Hydration for the winter months

Hydration for the winter months

Most of us assume we don’t need to hydrate as much in winter as in summer, but that’s simply not the case. Believe it or not, your risk for dehydration can be greater during the winter.

Really? How is that?

The human body loses fluid four main ways, including peeing, sweating, breathing and pooping. The organs responsible include the kidneys, skin, mouth, ears, nose, throat, lungs, stomach and intestines, all of which are affected by the winter cold:

  • Our kidneys have receptors that monitor blood volume (hydration). Normally, when those receptors detect low blood volume, they signal the brain to make us feel thirsty. But when we’re cold, the blood vessels in our arms and legs, and especially those near the skin constrict to reduce heat loss by moving more of our blood to the core of the body. Perhaps you’ve noticed your hands and feet become pale and shrunken in the cold. In any case, the kidneys excrete more urine instead of less, (and you may find you need to rush to the loo whenever you come in from the cold). As a result, the body loses more fluids without making you feel thirsty… a recipe for dehydration!
  • In winter, we usually wear more layers of clothing, even during exercise. So we may sweat more, although we don’t perceive it because the clothes absorb the moisture. Again, more fluid loss, without feeling the need to hydrate.
  • When you see your breath on a cold day, you’re actually watching your body lose precious fluids in the form of water vapor. And because winter air is extra dry, the air you breath in steals an extra measure of moisture from your lungs. It’s called respiratory fluid loss, and it’s generally worse in winter.
  • Increased blood flow to the core (to reduce heat loss through the skin) means greater blood flow to the stomach and intestines, which in turn adds more water to your poop. Enough said!
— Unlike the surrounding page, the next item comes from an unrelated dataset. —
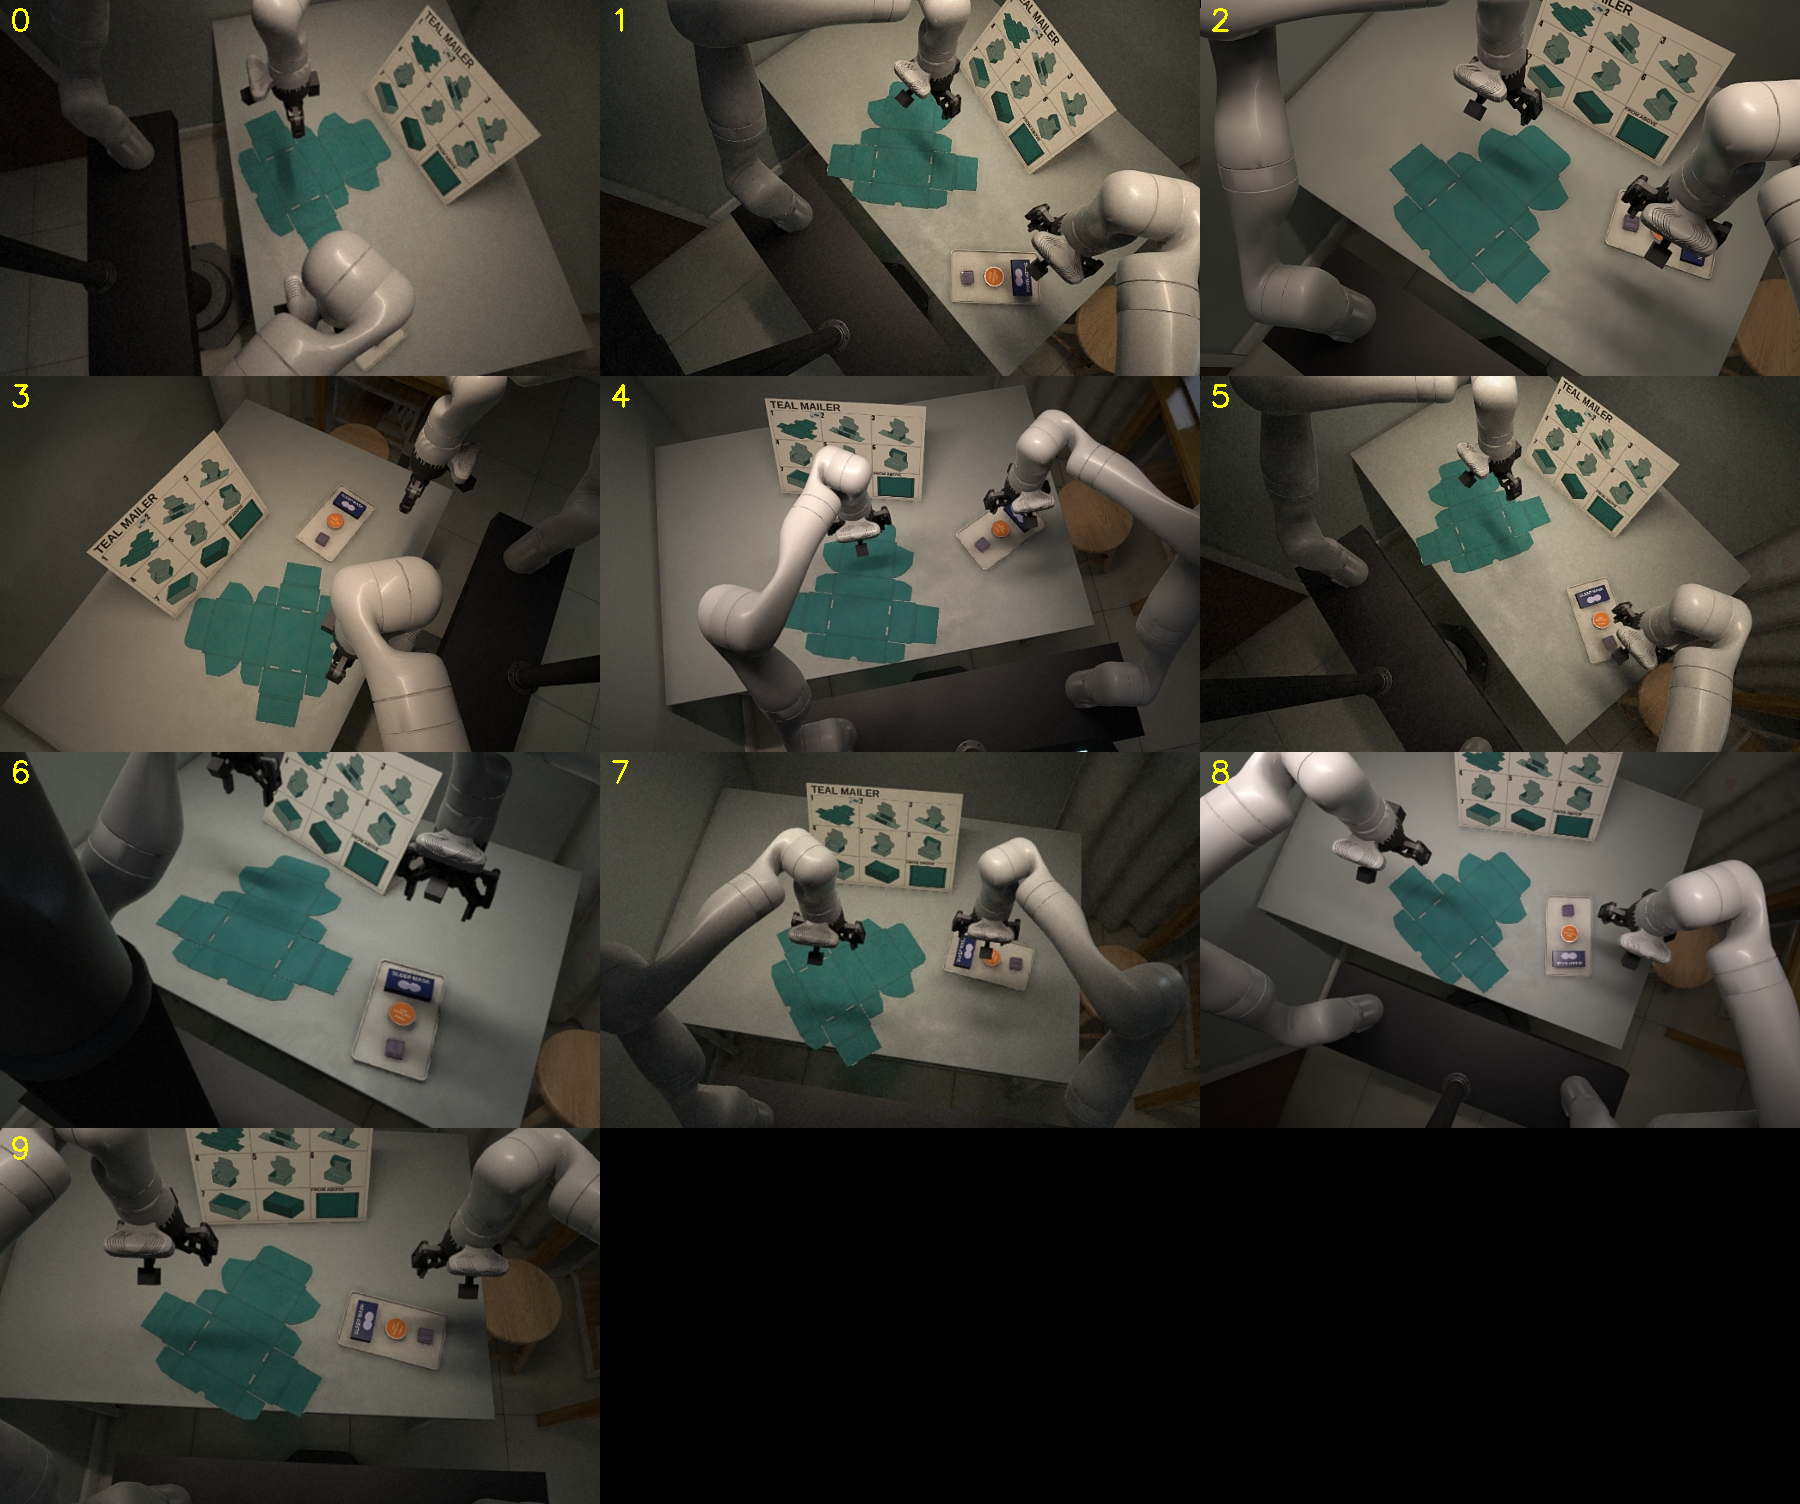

For those of us who enjoy exercising outdoors in the winter, we are at a much higher risk for dehydration, and especially if we don’t see it coming!

By the time we’re thirsty in the winter, our dehydration can be much more severe than it would be in the summer. And don’t be surprised if you start getting muscle cramps. If you do, go straight to where it’s warm, and hydrate. When I ski, I always wear a hydration pack and I drink every time I’m on the chair lift.

My inspiration for this article occurred last weekend. I was at the gym working out on what was a bitter cold Chicago day. I walked over to the gym and, for some reason, just didn’t feel my usual sense of energy. While I was stretching I felt the bottoms of my feet begin to cramp. It dawned on me that I was also very thirsty, and I knew I was behind on my fluids. Lesson learned, once again!

As I’ve said before, hydration does not necessarily mean ‘drink more water’, and it certainly doesn’t mean ‘drink more sugary sports drinks’. Instead, in the summer I recommend drinking 20 oz of GoHydrate, 30 minutes before, and then immediately after exercise. In the winter, I recommend double that amount, regardless of thirst. By the time you notice you’re thirsty, you are already at risk and may begin experiencing muscle cramping. If so, keep drinking GoHydrate until your cramps resolve. That’s exactly what I have been doing, and it’s working!

Stay hydrated, and enjoy the winter.